RFIB opens Bermuda office
London-based insurance and reinsurance broker RFIB Holdings Ltd. has opened a new operating unit in Bermuda.
Headed by chief executive officer Nigel Clark, a veteran of the Island's insurance industry, RFIB Bermuda Ltd. is keen to make its mark in one of the world's leading insurance markets, through its new office at 61 Front Street.
RFIB Group chief executive Patrick Holcroft said: "The Bermuda market is too big for a broker like us not to be involved here."
The group employs some 300 people in London and placed around £400 million ($660 million) in premium last year. Its major lines include marine, non-marine reinsurance and insurance, and its North American chiefly excess and surplus lines business.
Mr. Holcroft said the brokerage was growing and expanding internationally and had four representative offices, in Tokyo, Moscow, Kiev and Dubai. The Bermuda office is different in that it will write business.
Bermuda is ideal for helping the broker expand its North American footprint, Mr. Holcroft added, but RFIB is hoping to help clients on the Island to broaden their geographical variety of business.
"For many Bermuda companies, non-US business is more difficult for them to get, but we can help them do that," Mr. Clark said.
"The bigger brokers here — Aon Benfield, Marsh, Guy Carpenter and Willis — are more focused on one particular geographical area. We are smaller and focused on being more international and more nimble. We are a good size for this market."
For now Mr. Clark will run the business himself, but, depending on how the coming months pan out, RFIB Bermuda hopes to be able to expand to a staff of three or four by the end of the year.
RFIB Bermuda is off to a solid start in that Mr. Clark, recruited from rival broker Carvill (Bermuda) Ltd., has brought with him a major client in the form of Oil Casualty Insurance Ltd. (OCIL).

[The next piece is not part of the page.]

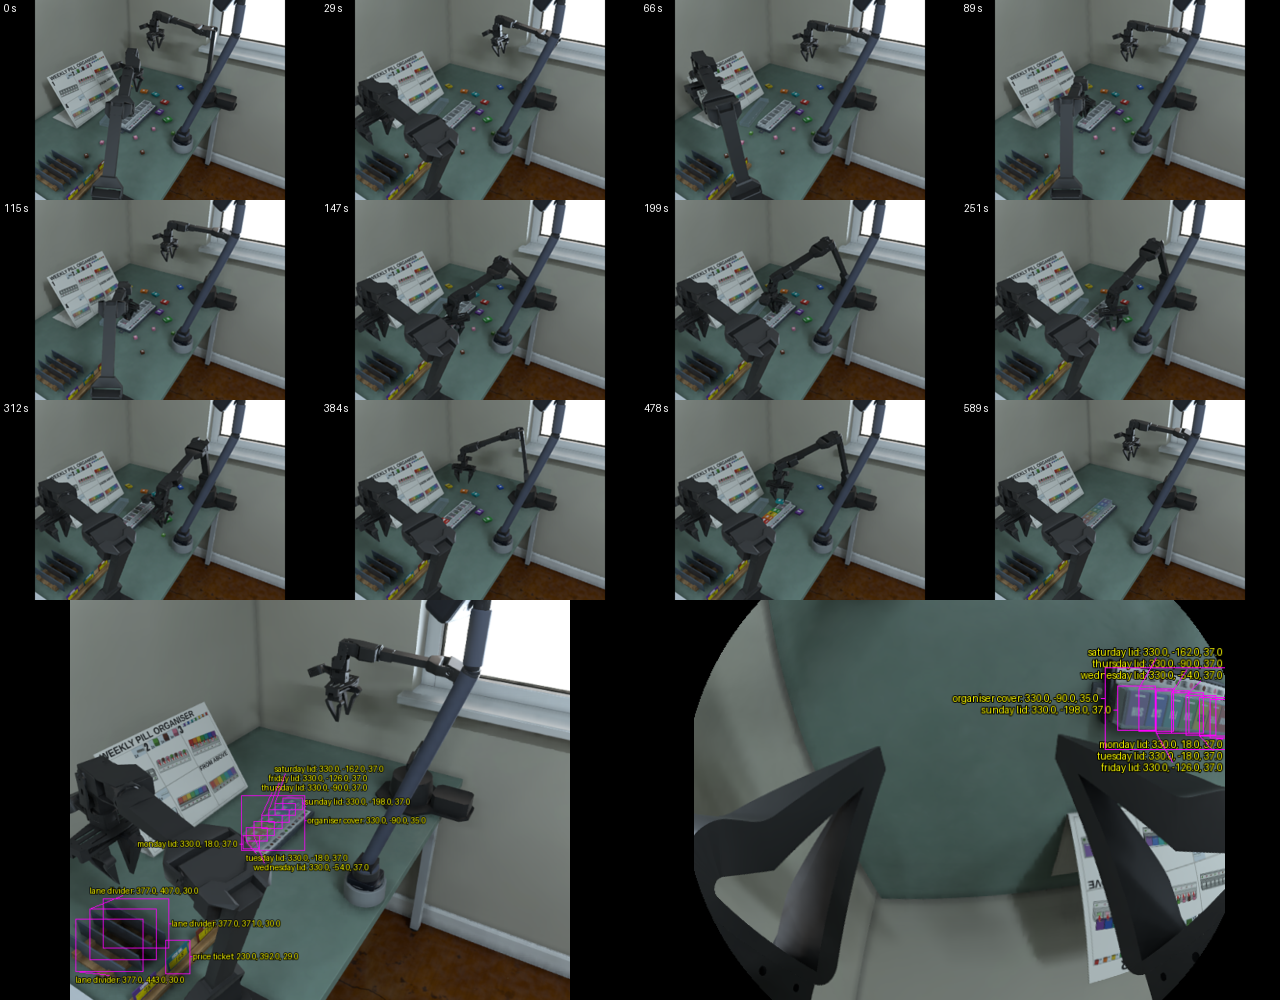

Mr. Holcroft said the company was well-financed and about 38 percent owned by Fleming Family and Partners. RFIB, which was founded in 1980, was originally owned by the Robert Fleming & Co. Bank. "We have the financial capability to drive the business," he added. Nick Foden-Pattinson is a director of RFIB Bermuda and is also the director of the group's specialty division — an area in which RFIB hopes to create some deal flow in the Bermuda market.
Mr. Holcroft said he had no doubts over Bermuda's future as a major insurance centre, despite the rhetoric that has been hurled by world leaders at offshore financial centres in recent months.
"The driver for us is not the tax position, but for our clients it's clearly an issue," Mr. Holcroft said.
"What happens here will depend heavily on what the American government decides to do. There has been a lot of rhetoric, but in my experience these things have a habit of seeming much worse than they end up being.
"I doubt that America will want to damage what's going on here."
The insurance industry had, as a whole, had come out of the financial crisis in better shape than most of the rest of the financial services industry, though there had been a few exceptions, Mr. Holcroft said.
"Rates in some areas have hardened," he added. "But with the destruction of so much capital, one would have thought that rates would have hardened much more than they have."